Começa em Niterói, segue no próximo ano para a Fundação Iberê Camargo, em Porto Alegre e, em seguida, vai para o Instituto Tomie Ohtake, em São Paulo. Cada capítulo terá artistas e obras diferentes sob um mesmo título: “Un lento venir viniendo”, que é um verso do escritor e poeta argentino Macedonio Fernández (1874-1952).

Oxenford começou sua coleção aos 26 anos, assessorado pela curadora Inés Katznstein, que hoje é coordenadora do departamento de arte latino-americana do MoMA, em Nova York. Os dois se conheceram quando o empresário foi convidado a ser o primeiro presidente do MALBA (Museu de Arte Latino-americana de Buenos Aires), instituição à qual segue vinculado. De lá para cá não parou de comprar e nunca vendeu. E adquire também obras variadas, sobre as quais não fala, que não fazem parte da coleção.

Pablo Accinelli, "Donde quiera que estés", 2010

A exposição no Brasil, que trará 140 obras de 85 artistas é resultado de um encontro de Oxenford com João Paulo Siqueira Lopes, um dos fundadores da produtora cultural Act., que organiza a mostra. Lopes, que assessora colecionadores, cujos nomes mantém em sigilo, conheceu o empresário num jantar no Copacabana Palace, há três anos, durante a ArtRio.

“Nunca tinha ouvido falar da coleção, mas gostei muito da maneira e da seriedade com que ele falava sobre arte. Marcamos um encontro e mais tarde fui a Buenos Aires (onde está o acervo) para conhecer”, disse Lopes, ao NeoFeed.

Segundo Lopes, o empresário teve e continua tendo um papel decisivo na produção artística argentina. “Ele é um motor. Como colecionador fomentou a criação e a produção até mais do que qualquer instituição.”

Oxenford é integrante ativo de várias organizações internacionais que promovem a arte latino-americana como a Latin American and Caribbean Fund do MoMA. Foi, também, diretor da Fundación ArteBA (Organização não governamental sediada em Buenos Aires).

Lopes, da Act.: papel decisivo de Oxenford na produção de arte argentina

O Brasil não é um grande mercado para a arte contemporânea argentina, embora algumas galerias como Vermelho e Luisa Strina representem artistas. Um dos objetivos da mostra é, justamente, dar a conhecer essa arte ao público brasileiro.
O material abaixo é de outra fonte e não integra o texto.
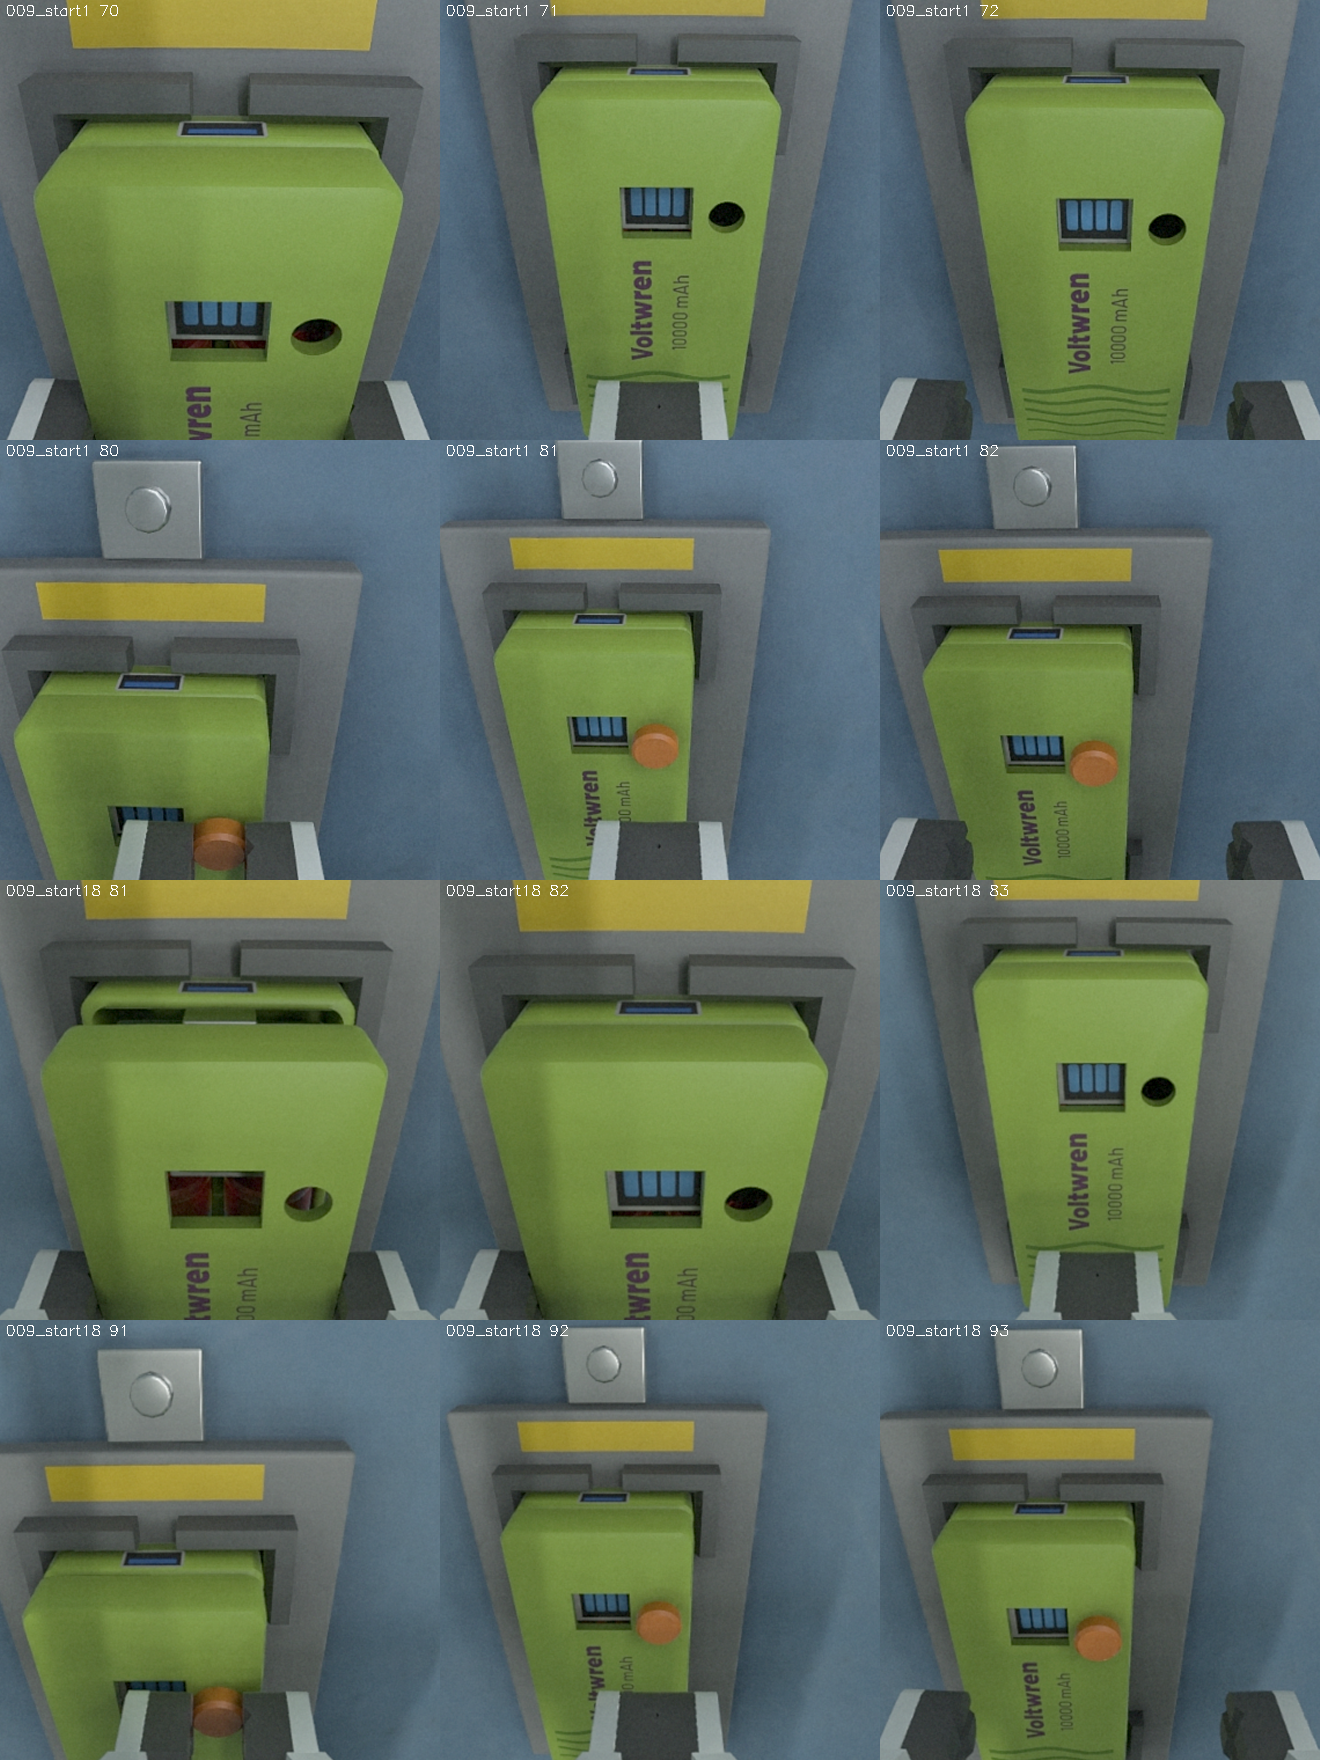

E aí é que entra o trabalho da Act., que tem trânsito global no mundo da arte e busca conectar artistas, colecionadores, galerias, museus e outras instituições culturais. Esta será a primeira exposição organizada pela Act., que surgiu em 2017 e teve seu desenvolvimento prejudicado pela pandemia.

O Brasil e o México são os grandes embaixadores da arte latino-americana no mundo. Sediam as principais feiras de arte do continente (SP-Arte e Zonamaco) e concentram as galerias mais relevantes.

Julio Le Parc, "Sphere Blanche", 2001:2016

“São Paulo tem a segunda Bienal mais antiga do mundo e o México também tem nomes reconhecidos e valorizados internacionalmente. O autorretrato 'Diego y Yo', de Frida Kahlo foi vendido por mais de US$ 30 milhões neste ano. É curioso que a arte brasileira é bastante reconhecida no nosso país vizinho, mas nós não temos o mesmo contato com as produções argentinas”, lembra Lopes.

Para o curador, Mariano Mayer, argentino que vive em Madri, também é um projeto de fôlego. Ele já havia trabalhado com Oxenford, mas nunca numa exposição. Ao comentar a seleção das obras, que abarca várias gerações, diz que é um tipo de arte conectada ao resto do mundo, embora de pequena inserção por enquanto, por isso a relevância desse tipo de exposição.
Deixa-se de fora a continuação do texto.